В посёлке заснули спокойно, как убитые. Видение полёта самолёта, гул которого усыплял как инъекция снотворного, имело ясные очертания в снах местного населения. Ни у кого не было ни малейшего подозрения – сомнения были невозможны – в том, что вскоре может произойти что-то неожиданное. В полный голос говорили в кружках, собиравшихся каждый день на площади, о том, что жизнь теперь гарантирована, и что в печатных буквах листовок, действительно, заключается истина. Никто уже не хотел нести добровольную караульную службу по ночам. Все, абсолютно все, желали улечься на кровать, уснуть без страхов, видеть те сны, которые хотелось видеть; двери открывались настежь, и ветры снова были такими же, как всегда. В карманах, в сундуках, в выдвижных ящичках столов хранились, сложенные вдвое или скомканные, листовки, как индульгенции. «В голове свилась паутина доверия; нити, сеньор, которые опутывают ноги и мешают тебе реагировать на что-либо, хотя твоя жизнь находится в опасности…». Три дня, обычных прежних дня длилось спокойствие.
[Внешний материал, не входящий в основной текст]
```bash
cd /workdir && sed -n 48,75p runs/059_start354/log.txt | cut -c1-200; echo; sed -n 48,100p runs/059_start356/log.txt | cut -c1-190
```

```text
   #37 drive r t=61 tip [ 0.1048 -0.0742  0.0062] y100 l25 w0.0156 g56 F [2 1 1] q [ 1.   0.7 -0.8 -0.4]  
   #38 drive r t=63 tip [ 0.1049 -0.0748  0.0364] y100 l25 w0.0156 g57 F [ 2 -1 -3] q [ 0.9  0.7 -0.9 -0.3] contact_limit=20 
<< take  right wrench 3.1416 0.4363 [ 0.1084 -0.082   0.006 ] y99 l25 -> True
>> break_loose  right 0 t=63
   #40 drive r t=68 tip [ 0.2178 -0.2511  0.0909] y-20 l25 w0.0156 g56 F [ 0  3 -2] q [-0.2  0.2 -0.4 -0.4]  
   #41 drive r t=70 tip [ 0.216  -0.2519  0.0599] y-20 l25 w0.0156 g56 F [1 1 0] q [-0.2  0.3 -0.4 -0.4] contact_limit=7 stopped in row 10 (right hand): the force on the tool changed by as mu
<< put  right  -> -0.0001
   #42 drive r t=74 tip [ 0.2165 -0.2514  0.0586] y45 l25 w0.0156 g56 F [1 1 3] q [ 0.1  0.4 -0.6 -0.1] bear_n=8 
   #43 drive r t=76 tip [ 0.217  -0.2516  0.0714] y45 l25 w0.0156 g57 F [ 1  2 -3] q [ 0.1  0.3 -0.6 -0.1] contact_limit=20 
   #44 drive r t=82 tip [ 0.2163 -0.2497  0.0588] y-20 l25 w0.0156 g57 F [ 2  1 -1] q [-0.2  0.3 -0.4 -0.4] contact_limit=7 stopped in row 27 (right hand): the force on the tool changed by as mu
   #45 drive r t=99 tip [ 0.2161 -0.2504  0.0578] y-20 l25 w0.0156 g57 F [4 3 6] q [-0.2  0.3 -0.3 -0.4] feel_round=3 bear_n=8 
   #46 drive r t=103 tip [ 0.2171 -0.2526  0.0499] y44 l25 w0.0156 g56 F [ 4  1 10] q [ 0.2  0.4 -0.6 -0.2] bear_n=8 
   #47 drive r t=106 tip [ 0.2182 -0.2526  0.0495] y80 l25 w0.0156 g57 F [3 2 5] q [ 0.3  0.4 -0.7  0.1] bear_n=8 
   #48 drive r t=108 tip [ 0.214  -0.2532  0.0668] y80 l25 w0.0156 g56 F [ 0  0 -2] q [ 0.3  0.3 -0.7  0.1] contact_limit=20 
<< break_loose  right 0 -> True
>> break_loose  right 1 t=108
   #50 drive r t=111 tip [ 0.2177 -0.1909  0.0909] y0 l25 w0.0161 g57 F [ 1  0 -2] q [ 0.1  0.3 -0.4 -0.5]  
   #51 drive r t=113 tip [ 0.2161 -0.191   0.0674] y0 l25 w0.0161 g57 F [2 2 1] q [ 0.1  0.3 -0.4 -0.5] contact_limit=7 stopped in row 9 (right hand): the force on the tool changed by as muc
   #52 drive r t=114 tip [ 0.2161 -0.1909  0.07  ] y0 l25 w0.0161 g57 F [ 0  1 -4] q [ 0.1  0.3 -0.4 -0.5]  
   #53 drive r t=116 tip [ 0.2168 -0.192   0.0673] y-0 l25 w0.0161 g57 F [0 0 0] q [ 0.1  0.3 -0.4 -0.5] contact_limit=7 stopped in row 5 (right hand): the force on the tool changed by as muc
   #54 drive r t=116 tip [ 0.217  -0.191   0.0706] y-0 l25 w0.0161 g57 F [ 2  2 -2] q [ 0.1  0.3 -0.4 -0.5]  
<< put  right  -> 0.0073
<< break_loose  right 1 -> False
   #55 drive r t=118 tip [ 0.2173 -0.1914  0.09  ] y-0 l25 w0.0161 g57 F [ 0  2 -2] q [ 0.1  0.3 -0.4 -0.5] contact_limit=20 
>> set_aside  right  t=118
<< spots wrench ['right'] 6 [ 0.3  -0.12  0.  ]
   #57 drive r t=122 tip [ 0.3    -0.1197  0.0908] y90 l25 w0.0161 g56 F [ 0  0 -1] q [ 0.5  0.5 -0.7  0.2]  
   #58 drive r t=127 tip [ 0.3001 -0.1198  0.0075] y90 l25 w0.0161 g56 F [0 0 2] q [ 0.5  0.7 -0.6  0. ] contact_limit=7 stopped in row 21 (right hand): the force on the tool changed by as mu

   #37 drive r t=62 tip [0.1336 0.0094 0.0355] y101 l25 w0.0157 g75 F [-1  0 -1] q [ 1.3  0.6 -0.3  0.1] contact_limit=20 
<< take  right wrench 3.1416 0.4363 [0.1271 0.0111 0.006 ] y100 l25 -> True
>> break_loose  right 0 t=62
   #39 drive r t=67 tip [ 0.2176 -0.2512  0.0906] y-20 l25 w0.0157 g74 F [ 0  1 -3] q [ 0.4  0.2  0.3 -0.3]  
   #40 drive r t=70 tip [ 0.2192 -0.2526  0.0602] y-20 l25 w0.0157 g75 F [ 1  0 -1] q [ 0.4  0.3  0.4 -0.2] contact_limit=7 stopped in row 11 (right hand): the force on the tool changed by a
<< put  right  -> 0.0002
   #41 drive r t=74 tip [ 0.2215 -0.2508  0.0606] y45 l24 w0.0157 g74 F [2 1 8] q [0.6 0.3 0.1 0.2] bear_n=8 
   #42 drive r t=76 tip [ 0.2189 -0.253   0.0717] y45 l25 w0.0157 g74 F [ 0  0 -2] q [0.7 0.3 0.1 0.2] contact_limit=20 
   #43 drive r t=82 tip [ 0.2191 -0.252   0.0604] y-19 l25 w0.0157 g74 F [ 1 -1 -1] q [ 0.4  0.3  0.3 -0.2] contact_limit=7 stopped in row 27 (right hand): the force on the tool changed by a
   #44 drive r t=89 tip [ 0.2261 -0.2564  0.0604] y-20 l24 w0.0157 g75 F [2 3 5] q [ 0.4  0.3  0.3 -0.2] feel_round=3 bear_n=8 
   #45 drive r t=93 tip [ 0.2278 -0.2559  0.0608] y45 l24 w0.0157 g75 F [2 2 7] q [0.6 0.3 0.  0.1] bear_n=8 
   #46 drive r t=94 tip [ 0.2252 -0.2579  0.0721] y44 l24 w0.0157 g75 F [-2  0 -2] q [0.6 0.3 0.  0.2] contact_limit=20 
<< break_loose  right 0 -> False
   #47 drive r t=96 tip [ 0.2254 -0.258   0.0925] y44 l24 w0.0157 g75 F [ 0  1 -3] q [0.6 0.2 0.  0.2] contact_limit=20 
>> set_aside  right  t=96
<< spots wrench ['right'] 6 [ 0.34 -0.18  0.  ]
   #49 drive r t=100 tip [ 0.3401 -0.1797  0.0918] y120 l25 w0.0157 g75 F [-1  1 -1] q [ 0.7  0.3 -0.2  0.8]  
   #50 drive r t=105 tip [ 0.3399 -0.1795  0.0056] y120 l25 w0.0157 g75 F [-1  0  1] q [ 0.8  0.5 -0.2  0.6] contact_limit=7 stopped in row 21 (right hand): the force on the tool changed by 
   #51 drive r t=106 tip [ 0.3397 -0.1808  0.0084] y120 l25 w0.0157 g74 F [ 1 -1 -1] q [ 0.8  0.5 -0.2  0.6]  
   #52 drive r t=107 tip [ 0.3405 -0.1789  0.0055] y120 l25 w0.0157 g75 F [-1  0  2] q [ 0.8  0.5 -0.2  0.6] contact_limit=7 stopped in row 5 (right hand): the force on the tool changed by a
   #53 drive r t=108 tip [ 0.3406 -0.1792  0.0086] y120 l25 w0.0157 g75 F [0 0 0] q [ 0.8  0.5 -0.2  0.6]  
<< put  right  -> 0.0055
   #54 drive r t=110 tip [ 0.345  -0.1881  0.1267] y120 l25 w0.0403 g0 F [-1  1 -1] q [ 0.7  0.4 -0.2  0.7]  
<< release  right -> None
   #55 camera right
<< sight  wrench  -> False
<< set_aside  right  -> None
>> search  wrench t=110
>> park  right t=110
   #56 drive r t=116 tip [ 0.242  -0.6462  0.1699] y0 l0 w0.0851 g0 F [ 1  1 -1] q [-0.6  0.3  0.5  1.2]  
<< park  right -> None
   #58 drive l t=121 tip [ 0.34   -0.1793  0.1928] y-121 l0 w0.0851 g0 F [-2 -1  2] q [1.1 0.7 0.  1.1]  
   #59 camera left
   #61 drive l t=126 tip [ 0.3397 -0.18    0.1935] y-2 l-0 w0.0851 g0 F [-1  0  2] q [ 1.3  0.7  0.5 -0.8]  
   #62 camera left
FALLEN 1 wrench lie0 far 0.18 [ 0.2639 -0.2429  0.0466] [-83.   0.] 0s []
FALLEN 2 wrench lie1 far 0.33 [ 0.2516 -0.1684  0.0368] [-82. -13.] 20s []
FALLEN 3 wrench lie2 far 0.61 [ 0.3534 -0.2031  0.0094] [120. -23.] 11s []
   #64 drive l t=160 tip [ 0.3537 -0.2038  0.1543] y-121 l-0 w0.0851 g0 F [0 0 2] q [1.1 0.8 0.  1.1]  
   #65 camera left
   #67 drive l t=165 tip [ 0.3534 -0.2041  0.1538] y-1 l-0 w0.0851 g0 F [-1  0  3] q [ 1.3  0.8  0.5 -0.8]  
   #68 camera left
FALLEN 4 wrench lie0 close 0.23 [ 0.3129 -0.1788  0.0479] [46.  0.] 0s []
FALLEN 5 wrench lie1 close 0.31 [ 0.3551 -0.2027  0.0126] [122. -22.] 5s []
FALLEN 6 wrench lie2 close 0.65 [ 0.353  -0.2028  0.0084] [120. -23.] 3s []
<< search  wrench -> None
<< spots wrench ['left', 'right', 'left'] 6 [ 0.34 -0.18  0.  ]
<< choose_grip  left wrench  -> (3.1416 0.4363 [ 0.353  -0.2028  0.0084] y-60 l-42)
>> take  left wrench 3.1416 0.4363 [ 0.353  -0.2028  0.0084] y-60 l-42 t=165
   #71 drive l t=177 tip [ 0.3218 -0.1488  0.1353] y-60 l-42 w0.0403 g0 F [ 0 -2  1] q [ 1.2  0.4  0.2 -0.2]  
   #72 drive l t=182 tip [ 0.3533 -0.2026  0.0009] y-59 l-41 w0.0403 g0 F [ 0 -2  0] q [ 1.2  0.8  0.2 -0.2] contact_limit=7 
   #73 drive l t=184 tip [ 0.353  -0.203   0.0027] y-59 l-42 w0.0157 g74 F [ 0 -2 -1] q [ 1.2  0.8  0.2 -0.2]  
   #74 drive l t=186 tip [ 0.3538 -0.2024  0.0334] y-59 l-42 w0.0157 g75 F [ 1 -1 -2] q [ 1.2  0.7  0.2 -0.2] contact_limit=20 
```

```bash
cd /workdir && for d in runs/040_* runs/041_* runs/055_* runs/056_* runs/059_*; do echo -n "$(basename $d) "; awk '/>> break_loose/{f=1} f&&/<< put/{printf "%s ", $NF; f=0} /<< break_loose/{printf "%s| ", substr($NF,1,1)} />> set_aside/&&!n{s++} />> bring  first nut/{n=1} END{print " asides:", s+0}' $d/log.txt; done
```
Время для возвращения к привычному укладу жизни, повседневный образ принятия инерции, чтобы умереть или смириться с медленно поглощающей агонией.

«Они вошли с трёх сторон, одни - по центральной улице», прямой, узкой, грязной во время дождя, по следам, оставленным мулами, «другие по берегу речки, которая снабжала Сейлан водой», немного воды летом, но трудно перейти вброд в разгар зимнего сезона дождей, и «третьи вошли с другой стороны, не помню название, но в направлении дороги, которая идёт из Тулуы, пересекая улицу», мощёную, «и поднимаясь бегом по трём направлениям к центру». «Лампарилья» (Ночник), смеясь золотыми зубами, подавал сигналы своим людям; «Эль Чимбила» (Летучая Мышь), жаждущий крови для своего наточенного клыка, делал знаки своим людям, чтобы они двигались быстрее; «Пахаро Асул» (Голубая Птица) со своей знаменитой гримасой на лице приказал своим людям продвигаться вперёд, обмениваясь знаками, они бросились вперёд бегом, насколько позволяли лёгкие, задыхаясь. «Они открыли стрельбу из здания бойни», старого домика, серого, запачканного изнутри кровью, внутренние стены которого никогда не мылись, застоявшийся запах, - в 3 часа утра началась резня, и никто не мог спать в посёлке из-за визга агонизирующего скота – и «они ходили большими группами по улицам, поливая всё свинцом, стреляя» в дома, в двери, и многие из них с вызывающим видом с сигарами и сигаретами в зубах, с большим мастерством поджигали запалы шашек динамита и, не теряя времени, кидали их на крыши домов, и взрывы сотрясали землю, словно она получала смертельные ранения.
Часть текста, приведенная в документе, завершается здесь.